Il film del 2003 diretto e scritto dal Maestro danese Lars von Trier che coniuga cinema e teatro.
Articolo di Marco Lorè
Lars von Trier ci mostra con gran lungimiranza uno spaccato di civiltà attuale, nonostante scelga uno spazio temporale abbastanza lontano dal nostro.
Ci mostra come una pseudo moralità e il patetico perbenismo di facciata non servano ad altro che a generare ulteriore morbosità e violenza, ovvero l'esatto contrario degli obiettivi presumibilmente e ipocritamente stabiliti.
E aggiungendo, inoltre, una filosofia spicciola, il quadro generale diventa ancora più drammatico e insostenibile.
Una società che non riesce a comprendere il valore alto del rispetto di ogni, e sottolineo ogni, libertà e scelta individuale dettata solamente dalle proprie naturali inclinazioni, "non è una società di cui si sentirebbe la mancanza se sparisse" (parafrasi ).
E il rispetto per tali scelte deve essere, necessariamente, accompagnato nell'educare le generazioni future proprio a questo rispetto, trattandolo con riguardo e tatto. E non con derisione e prevaricazione.
E la sospensione di ogni giudizio morale va applicata, perchè all'interno delle nostre case, oramai senza pareti, ma stracolme di materialismo — proprio come il Maestro Von Trier ha voluto rappresentare — si consumano le medesime corruzioni e bassezze, entrambe di ogni qualsivoglia tipologia, che amiamo tanto denigrare e additare come male assoluto pubblicamente.

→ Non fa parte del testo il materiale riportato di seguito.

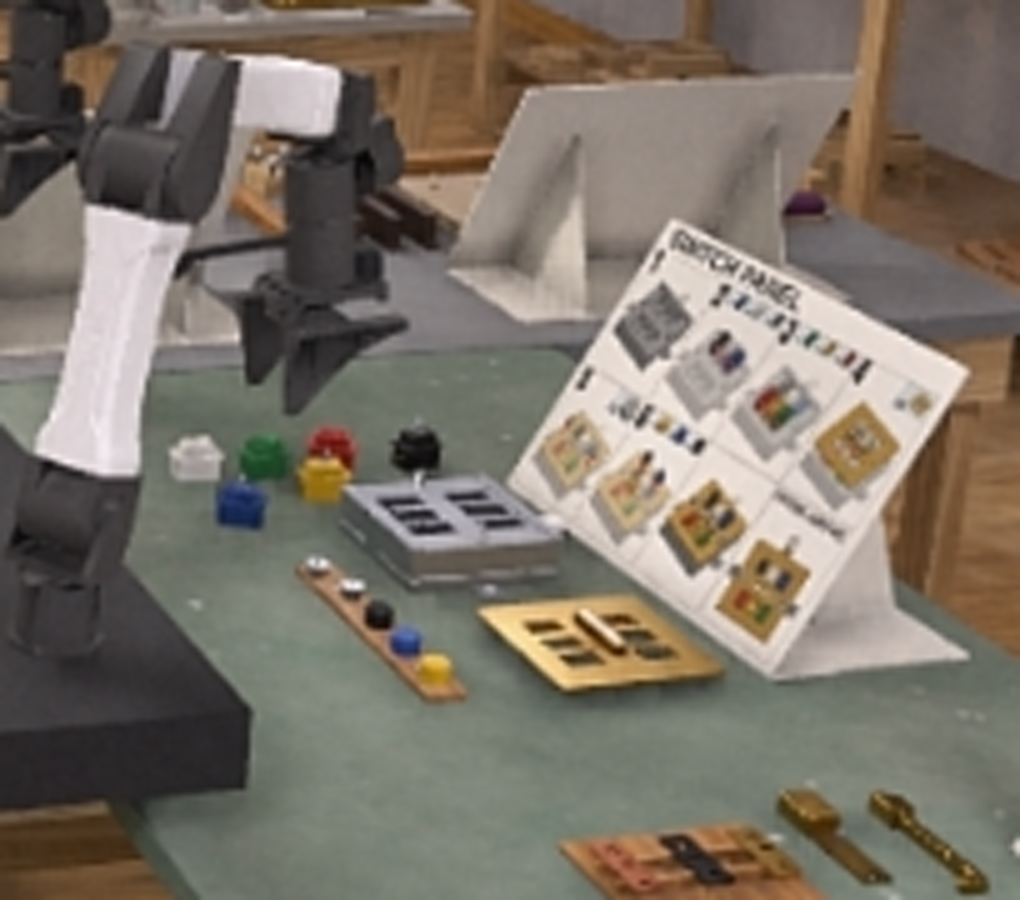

E coloro che praticano tali azioni, lo fanno ergendosi a incontestabili vessiliferi/e di una bieca e univoca etica determinata a farcire di populismo e di non veritiera giustizia le pance di altre persone, generando solo ed esclusivamente vantaggi personali e creando ancora di più divisioni, malessere, pressione sociale, e degrado intellettuale.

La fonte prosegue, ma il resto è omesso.